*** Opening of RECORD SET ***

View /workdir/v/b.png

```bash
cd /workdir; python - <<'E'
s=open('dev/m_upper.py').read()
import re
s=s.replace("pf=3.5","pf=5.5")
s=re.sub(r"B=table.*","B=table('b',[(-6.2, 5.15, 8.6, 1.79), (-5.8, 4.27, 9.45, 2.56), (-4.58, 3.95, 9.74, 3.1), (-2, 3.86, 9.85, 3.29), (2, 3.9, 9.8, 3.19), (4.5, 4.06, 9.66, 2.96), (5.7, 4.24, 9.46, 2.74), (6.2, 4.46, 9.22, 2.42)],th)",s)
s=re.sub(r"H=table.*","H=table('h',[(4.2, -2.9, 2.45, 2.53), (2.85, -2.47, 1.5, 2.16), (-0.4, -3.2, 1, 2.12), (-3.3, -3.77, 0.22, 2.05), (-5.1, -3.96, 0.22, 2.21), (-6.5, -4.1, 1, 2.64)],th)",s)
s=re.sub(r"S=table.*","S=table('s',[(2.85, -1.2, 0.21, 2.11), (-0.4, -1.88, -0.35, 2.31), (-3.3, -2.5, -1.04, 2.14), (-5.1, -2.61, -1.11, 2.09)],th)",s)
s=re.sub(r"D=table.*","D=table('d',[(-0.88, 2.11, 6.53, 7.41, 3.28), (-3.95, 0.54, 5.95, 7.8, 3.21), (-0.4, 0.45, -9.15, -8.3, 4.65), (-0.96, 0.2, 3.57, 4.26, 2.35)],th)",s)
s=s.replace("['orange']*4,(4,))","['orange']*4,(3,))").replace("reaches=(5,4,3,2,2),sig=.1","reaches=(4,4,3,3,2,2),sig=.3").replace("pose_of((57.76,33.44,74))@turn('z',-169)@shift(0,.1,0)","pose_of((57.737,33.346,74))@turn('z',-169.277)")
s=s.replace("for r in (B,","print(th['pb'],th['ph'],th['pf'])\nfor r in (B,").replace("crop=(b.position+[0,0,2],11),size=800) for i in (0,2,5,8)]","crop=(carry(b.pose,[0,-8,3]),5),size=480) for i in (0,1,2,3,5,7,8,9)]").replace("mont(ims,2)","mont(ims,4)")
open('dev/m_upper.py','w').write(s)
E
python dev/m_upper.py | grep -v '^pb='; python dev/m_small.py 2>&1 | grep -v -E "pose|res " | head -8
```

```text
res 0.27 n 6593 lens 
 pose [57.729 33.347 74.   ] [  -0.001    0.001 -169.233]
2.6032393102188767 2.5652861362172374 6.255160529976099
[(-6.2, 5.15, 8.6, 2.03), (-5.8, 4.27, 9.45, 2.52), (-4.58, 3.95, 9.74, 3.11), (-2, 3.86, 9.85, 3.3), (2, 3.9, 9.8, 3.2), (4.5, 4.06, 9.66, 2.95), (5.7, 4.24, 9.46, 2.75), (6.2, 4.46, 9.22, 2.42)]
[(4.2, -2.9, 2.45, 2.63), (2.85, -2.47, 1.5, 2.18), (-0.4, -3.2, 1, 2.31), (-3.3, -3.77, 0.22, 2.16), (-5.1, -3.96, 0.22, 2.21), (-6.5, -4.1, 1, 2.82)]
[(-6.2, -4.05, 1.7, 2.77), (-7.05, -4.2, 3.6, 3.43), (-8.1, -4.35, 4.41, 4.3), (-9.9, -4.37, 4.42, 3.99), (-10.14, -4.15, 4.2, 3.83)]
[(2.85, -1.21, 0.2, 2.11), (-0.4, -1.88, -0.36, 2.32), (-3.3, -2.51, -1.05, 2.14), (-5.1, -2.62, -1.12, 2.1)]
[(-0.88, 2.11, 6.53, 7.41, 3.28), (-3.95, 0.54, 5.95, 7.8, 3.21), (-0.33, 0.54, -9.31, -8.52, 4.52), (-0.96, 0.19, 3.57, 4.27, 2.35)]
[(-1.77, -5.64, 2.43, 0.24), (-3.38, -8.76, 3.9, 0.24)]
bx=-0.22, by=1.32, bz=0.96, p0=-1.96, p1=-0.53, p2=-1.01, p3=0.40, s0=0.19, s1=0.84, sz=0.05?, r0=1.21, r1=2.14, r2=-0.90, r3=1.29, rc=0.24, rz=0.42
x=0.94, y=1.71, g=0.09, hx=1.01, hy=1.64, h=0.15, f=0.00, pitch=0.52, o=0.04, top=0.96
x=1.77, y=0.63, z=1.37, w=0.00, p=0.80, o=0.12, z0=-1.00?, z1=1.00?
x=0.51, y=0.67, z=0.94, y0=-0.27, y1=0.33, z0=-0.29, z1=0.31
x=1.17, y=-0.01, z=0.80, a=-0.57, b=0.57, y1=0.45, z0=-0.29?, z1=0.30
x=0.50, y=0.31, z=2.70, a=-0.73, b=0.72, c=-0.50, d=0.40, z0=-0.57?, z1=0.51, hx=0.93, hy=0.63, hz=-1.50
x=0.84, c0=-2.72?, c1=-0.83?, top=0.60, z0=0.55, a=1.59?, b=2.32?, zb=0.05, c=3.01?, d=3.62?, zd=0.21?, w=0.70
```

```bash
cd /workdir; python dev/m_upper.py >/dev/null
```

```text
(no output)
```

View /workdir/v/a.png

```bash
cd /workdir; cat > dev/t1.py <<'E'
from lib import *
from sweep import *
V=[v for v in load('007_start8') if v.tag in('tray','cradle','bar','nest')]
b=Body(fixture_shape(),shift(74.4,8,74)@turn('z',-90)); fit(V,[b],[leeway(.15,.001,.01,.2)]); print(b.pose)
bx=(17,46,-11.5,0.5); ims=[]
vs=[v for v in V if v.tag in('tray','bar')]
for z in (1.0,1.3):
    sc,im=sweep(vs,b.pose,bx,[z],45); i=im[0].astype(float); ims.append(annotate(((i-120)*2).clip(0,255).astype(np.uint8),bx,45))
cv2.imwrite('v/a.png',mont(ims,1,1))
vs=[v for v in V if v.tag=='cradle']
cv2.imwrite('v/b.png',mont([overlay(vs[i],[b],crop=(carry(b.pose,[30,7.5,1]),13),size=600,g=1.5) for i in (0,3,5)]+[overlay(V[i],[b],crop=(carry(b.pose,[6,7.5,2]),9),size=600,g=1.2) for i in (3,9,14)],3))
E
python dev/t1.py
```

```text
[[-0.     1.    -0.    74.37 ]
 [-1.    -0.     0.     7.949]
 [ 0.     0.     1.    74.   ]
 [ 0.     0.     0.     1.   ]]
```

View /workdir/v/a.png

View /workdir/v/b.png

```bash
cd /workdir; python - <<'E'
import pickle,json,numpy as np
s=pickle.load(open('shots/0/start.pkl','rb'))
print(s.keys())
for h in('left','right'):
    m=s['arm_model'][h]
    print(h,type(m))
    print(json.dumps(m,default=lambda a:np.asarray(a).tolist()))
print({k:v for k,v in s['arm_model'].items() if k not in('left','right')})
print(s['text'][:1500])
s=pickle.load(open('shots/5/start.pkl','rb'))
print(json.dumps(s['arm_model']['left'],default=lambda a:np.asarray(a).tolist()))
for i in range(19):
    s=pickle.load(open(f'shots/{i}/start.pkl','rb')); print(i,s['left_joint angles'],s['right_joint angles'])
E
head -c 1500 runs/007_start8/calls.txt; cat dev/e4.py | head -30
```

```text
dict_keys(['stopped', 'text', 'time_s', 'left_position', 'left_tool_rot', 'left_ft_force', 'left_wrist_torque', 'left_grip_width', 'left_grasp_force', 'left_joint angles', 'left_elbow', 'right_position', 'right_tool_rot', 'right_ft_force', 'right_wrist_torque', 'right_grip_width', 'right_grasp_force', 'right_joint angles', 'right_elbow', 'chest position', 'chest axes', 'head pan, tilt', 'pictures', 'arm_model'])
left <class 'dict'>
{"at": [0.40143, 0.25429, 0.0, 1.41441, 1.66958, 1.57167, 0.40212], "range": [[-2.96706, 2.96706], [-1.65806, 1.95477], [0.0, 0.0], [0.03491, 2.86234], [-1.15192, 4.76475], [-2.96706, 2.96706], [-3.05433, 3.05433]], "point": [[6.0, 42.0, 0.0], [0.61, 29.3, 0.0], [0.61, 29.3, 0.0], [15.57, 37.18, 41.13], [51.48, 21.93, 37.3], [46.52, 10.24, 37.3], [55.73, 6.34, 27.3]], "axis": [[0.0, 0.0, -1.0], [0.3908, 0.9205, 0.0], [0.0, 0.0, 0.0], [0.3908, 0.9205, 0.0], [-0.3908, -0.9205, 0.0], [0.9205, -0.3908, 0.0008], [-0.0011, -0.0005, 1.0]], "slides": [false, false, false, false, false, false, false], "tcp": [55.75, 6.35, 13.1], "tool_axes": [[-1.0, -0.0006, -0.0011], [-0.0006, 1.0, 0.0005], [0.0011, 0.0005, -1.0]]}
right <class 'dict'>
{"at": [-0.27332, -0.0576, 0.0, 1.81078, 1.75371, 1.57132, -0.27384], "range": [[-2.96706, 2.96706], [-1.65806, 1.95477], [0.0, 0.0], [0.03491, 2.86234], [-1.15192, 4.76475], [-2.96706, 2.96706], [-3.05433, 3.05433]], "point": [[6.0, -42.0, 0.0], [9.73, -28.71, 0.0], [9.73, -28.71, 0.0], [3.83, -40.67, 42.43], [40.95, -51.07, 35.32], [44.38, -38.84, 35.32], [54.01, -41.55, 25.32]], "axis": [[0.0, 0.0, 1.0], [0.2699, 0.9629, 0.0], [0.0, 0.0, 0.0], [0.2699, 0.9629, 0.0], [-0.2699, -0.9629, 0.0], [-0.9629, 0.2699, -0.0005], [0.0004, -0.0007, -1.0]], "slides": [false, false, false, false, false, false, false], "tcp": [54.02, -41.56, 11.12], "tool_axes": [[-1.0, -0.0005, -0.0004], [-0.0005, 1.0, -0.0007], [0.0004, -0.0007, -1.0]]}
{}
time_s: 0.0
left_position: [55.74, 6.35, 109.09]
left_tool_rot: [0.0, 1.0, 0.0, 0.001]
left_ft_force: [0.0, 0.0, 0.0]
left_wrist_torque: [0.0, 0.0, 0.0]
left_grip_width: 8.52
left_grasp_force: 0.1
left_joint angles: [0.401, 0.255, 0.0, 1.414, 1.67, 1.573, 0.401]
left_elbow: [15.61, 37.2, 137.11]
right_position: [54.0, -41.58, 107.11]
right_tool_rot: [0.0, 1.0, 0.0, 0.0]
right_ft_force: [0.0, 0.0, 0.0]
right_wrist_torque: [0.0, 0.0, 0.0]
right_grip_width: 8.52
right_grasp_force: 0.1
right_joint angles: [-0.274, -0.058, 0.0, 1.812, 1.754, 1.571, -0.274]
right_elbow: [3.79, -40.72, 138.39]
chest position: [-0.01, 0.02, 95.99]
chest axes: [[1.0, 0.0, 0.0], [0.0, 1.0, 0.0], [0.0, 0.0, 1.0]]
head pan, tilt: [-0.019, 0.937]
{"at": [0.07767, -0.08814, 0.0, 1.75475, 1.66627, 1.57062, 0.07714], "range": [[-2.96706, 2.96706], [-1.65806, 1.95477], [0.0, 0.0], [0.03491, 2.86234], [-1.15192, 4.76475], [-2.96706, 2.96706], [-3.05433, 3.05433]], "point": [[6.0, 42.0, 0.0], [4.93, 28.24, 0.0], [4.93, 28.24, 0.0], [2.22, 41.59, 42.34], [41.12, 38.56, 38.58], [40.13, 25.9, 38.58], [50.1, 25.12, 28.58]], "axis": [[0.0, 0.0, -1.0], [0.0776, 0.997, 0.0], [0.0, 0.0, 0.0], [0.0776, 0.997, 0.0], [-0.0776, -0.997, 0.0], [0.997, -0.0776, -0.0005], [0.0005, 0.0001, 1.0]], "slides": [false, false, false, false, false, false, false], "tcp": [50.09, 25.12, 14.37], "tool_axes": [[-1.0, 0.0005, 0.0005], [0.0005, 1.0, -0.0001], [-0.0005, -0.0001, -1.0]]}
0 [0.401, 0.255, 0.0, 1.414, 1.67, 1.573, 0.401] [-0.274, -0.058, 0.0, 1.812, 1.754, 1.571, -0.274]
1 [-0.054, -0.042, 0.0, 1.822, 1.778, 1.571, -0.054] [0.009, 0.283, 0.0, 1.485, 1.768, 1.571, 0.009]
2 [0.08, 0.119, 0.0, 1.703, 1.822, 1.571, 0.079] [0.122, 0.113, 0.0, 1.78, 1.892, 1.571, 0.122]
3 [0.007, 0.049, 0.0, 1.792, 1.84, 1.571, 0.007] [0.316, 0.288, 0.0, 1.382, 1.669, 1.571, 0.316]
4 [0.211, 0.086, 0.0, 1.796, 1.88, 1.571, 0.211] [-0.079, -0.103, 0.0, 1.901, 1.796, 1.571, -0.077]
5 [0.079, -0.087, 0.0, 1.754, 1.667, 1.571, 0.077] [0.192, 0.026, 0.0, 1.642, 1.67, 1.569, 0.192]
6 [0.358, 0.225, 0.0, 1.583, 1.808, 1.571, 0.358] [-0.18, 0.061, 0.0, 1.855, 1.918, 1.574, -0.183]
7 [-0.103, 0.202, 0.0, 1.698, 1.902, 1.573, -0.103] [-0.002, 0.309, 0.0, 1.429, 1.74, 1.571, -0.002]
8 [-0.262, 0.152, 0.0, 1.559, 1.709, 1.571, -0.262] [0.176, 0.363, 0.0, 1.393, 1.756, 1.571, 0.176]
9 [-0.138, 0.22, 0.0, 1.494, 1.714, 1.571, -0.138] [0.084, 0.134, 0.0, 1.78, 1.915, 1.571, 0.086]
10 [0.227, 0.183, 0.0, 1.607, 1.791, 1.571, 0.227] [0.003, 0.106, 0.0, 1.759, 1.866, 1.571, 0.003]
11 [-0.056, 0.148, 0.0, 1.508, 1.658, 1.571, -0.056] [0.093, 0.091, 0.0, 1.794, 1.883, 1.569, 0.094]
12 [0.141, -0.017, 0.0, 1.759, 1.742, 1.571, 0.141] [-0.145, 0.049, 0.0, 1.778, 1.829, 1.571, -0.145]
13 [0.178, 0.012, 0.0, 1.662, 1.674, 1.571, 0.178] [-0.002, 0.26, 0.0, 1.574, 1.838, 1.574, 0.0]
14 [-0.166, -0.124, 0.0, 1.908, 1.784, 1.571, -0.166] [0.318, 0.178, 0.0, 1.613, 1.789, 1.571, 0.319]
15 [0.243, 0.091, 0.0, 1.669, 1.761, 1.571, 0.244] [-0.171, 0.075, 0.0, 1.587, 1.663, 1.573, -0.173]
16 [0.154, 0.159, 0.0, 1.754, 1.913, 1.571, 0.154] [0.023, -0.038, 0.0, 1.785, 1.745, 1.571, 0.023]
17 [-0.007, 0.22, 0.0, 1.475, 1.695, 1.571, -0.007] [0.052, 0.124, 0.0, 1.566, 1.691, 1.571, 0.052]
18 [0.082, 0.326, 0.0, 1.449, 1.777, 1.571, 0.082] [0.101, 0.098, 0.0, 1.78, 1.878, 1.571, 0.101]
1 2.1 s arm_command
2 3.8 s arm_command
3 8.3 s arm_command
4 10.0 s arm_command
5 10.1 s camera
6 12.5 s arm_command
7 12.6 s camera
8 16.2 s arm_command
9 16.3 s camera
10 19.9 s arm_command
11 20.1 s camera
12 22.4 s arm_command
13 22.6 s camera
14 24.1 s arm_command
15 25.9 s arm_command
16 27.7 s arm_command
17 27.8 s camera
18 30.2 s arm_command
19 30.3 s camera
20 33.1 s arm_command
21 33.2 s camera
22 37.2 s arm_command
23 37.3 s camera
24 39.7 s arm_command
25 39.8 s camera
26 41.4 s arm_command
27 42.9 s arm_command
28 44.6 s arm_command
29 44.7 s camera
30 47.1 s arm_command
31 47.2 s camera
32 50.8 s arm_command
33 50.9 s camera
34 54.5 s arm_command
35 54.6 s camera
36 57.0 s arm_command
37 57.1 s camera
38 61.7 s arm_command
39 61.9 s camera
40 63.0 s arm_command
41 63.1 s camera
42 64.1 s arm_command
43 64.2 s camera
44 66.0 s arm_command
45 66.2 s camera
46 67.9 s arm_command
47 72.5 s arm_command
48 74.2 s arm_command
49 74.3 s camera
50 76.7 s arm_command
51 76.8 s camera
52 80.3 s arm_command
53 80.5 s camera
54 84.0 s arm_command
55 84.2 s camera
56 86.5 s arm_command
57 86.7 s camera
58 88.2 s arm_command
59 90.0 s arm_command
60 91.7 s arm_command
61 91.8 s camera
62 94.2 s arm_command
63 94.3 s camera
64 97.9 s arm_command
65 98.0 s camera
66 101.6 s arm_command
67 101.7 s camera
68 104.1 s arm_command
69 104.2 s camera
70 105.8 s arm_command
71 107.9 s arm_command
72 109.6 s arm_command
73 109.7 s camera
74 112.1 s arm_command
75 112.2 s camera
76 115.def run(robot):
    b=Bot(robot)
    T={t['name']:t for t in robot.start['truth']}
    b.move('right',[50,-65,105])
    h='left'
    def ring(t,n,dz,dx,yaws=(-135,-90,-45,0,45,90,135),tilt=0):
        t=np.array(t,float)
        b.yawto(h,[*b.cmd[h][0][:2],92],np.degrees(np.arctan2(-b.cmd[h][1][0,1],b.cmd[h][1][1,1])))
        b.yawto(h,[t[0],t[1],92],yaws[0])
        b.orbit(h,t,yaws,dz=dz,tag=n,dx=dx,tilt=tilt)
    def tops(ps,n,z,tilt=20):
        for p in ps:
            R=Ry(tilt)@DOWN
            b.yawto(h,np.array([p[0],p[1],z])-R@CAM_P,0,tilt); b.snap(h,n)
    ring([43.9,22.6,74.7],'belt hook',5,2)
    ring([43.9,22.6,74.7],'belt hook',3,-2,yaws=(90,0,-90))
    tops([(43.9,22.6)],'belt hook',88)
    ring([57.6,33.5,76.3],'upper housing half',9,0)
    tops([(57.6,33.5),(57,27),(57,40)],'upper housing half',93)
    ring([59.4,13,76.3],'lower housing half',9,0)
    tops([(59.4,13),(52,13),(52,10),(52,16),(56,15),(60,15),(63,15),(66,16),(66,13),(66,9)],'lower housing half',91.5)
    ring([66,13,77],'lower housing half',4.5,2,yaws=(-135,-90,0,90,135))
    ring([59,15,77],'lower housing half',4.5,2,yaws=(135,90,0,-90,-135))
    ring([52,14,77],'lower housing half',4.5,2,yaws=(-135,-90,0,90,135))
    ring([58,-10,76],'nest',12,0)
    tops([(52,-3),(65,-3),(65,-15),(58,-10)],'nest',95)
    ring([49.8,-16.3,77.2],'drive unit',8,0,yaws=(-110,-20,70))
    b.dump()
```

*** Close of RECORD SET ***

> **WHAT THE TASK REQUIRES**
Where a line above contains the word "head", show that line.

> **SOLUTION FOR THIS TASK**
python dev/m_upper.py | grep -v '^pb='; python dev/m_small.py 2>&1 | grep -v -E "pose|res " | head -8
head -c 1500 runs/007_start8/calls.txt; cat dev/e4.py | head -30
dict_keys(['stopped', 'text', 'time_s', 'left_position', 'left_tool_rot', 'left_ft_force', 'left_wrist_torque', 'left_grip_width', 'left_grasp_force', 'left_joint angles', 'left_elbow', 'right_position', 'right_tool_rot', 'right_ft_force', 'right_wrist_torque', 'right_grip_width', 'right_grasp_force', 'right_joint angles', 'right_elbow', 'chest position', 'chest axes', 'head pan, tilt', 'pictures', 'arm_model'])
head pan, tilt: [-0.019, 0.937]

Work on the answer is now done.